The purpose of this notice is to invite comment on these 
recommendations, as well as provide an opportunity for commenters to 
suggest other candidates that might be appropriate for inclusion in 
this rulemaking. OSHA will use the information received in response to 
this notice to help determine the scope of SIPs III.

DATES: Comments must be submitted by the following dates:
    Hardcopy: Your comments must be submitted (postmarked or sent) by 
February 20, 2007.
    Facsimile and electronic transmission: Your comments must be sent 
by February 20, 2007.

ADDRESSES: You may submit comments and additional material, identified 
by OSHA Docket No. S-778B, by any of the following methods:
    Electronically: You may submit comments, and attachments 
electronically via the Federal eRulemaking Portal at https://
www.regulations.gov. Follow the instructions online for making 
electronic submissions.
    Facsimile (FAX): If your comments, including any attachments, are 
10 pages or fewer, you may fax them to the OSHA Docket Office at (202) 
693-1648.
    Mail, hand delivery, express mail, and messenger or courier 
service: You must submit three copies of your comments and attachments 
to the OSHA Docket Office, Docket No.
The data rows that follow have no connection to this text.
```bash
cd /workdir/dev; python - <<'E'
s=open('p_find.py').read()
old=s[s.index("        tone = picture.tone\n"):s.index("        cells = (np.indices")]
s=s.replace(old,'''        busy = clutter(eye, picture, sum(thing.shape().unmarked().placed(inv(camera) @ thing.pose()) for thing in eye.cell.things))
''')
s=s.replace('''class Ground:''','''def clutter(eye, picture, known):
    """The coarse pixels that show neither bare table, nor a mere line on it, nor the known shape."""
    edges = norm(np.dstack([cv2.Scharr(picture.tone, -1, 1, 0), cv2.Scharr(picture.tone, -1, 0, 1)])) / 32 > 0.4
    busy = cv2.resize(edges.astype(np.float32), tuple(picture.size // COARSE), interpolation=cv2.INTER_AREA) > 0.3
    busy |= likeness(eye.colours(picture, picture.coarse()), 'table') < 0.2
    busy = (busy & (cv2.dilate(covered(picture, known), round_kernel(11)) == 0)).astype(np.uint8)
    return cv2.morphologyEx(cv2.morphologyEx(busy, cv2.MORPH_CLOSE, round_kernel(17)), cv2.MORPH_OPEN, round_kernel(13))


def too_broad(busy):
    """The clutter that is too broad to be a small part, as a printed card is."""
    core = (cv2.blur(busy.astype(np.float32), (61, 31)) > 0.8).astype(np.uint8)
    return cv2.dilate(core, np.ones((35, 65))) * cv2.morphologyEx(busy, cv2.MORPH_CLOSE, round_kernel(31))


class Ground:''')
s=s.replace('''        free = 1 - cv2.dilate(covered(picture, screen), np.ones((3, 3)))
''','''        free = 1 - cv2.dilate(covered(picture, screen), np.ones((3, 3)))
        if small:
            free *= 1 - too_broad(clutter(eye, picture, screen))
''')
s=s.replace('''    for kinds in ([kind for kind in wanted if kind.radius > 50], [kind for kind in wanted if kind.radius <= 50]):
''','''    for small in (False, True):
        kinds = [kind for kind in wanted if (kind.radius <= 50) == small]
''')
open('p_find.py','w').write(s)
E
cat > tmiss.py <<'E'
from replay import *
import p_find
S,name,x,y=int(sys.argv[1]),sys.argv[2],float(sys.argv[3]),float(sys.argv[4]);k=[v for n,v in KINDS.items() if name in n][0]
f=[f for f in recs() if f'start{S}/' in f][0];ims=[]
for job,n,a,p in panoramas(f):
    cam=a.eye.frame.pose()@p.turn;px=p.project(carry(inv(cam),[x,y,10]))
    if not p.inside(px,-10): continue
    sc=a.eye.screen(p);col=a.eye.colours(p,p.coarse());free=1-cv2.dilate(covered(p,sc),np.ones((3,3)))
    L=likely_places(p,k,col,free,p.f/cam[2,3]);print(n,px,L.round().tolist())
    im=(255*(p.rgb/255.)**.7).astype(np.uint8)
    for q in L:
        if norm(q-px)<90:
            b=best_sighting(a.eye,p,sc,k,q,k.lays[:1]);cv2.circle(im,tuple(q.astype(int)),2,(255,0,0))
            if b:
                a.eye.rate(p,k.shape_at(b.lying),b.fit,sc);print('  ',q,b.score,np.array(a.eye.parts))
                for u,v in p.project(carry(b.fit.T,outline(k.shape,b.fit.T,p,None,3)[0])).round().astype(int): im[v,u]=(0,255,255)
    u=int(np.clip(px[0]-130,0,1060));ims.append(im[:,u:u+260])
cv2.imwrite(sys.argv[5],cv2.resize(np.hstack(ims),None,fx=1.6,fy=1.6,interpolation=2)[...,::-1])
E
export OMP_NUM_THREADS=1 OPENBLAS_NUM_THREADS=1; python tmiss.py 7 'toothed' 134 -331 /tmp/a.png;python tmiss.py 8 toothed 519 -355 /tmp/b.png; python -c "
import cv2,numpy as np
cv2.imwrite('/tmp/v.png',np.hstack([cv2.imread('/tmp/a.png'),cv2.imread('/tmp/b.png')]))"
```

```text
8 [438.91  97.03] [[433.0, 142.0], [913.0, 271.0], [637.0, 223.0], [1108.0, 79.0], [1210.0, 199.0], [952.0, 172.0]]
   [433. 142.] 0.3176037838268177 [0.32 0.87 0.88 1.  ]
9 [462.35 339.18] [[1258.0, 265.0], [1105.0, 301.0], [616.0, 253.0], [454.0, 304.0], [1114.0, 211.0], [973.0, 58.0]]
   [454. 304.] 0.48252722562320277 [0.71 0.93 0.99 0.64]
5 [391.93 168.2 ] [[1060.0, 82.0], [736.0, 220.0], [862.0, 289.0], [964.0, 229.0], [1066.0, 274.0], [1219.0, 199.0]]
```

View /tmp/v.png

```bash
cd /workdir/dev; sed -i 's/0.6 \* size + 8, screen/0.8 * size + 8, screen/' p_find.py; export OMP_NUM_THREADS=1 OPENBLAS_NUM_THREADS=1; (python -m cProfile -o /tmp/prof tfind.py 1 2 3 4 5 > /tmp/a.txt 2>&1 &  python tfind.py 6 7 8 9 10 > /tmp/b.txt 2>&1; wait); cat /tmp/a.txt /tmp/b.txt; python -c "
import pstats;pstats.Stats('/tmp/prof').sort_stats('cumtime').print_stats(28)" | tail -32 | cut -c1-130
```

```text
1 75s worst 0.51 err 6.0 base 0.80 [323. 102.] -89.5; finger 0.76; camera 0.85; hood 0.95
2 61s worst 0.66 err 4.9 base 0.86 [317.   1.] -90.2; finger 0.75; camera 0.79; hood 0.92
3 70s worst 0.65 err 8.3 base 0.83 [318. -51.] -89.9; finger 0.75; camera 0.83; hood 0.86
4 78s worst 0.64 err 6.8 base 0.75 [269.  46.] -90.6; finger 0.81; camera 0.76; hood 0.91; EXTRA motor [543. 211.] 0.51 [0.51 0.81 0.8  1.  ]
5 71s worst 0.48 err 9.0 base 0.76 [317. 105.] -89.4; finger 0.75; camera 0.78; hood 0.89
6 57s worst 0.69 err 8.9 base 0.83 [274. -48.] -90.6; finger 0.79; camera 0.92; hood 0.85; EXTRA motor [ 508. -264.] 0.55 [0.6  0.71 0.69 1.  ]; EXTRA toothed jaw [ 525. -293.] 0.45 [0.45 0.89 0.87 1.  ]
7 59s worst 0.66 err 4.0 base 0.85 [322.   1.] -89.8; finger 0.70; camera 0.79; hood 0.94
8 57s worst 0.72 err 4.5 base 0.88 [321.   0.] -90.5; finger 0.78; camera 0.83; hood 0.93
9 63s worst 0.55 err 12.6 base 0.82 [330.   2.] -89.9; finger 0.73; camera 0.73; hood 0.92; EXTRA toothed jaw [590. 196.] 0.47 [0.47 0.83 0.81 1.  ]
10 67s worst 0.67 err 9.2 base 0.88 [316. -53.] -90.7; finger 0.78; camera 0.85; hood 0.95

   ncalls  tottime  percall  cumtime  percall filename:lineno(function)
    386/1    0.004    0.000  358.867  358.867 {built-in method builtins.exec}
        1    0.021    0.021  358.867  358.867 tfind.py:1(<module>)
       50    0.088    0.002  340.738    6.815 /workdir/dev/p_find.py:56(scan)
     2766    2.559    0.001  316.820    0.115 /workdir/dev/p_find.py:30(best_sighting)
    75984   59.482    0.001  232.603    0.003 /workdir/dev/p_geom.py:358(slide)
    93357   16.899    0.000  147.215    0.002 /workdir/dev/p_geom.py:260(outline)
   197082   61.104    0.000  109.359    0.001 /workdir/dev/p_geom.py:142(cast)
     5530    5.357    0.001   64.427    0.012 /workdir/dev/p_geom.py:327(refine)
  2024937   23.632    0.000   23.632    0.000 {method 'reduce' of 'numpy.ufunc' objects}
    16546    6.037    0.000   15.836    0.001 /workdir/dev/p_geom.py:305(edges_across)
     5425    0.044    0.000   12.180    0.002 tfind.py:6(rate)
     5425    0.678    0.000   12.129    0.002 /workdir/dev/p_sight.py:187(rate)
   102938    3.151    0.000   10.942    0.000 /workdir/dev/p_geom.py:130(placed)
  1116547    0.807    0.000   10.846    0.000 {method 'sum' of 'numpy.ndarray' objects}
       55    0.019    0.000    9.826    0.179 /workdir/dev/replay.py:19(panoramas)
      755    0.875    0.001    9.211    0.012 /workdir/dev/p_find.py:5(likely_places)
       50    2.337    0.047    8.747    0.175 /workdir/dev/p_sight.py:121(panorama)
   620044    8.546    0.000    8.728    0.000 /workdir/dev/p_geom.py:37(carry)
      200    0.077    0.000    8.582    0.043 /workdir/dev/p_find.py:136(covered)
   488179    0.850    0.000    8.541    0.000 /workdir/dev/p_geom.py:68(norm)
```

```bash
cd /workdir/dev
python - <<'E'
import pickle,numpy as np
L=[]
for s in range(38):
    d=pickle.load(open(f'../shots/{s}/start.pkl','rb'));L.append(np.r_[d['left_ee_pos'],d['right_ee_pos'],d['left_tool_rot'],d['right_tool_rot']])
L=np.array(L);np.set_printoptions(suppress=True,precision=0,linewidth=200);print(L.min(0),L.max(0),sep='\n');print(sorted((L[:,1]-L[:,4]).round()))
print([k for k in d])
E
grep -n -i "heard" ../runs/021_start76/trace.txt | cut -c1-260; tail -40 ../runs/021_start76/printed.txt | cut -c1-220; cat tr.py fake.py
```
S-778B, Room N-2625, U.S. 
Department of Labor, 200 Constitution Avenue, NW., Washington, DC 
20210; telephone (202) 693-2350 (OSHA's TTY number is (877) 889-5627). 
OSHA Docket Office and Department of Labor hours of operations are 8:15 
a.m. to 4:45 p.m., e.t.
    Instructions: All submissions received must include the Agency name 
and OSHA docket number (S-778B) for this rulemaking. Submissions, 
including any personal information you provide, are placed in the 
public docket without change and may be made available online at http:/
/www.regulations.gov. For further information on submitting comments 
plus additional information on the rulemaking process, see the ``Public 
Participation'' heading of the SUPPLEMENTARY INFORMATION section of 
this document.
    Docket: For access to the docket to read or download submissions, 
comments, or other material, go to https://www.regulations.gov, or the 
OSHA Docket Office at the address above. All documents in the docket 
are listed in the https://www.regulations.gov index, however, some 
information (e.g., copyrighted material) is not publicly available to 
read or download through the Web site. All submissions, including 
copyrighted material, are available for inspection and copying at the 
OSHA Docket Office.

[[Page 76624]]


FOR FURTHER INFORMATION CONTACT: Press inquiries: Kevin Ropp, OSHA 
Office of Communications, Room N-3647, U.S. Department of Labor, 200 
Constitution Avenue, NW., Washington, DC 20210; telephone: (202) 693-
1999. General and technical information: Michael Seymour, Office of 
Physical Hazards, OSHA Directorate of Standards and Guidance, Room N-
3718, U.S. Department of Labor, 200 Constitution Avenue, NW., 
Washington, DC 20210; telephone: (202) 693-1950.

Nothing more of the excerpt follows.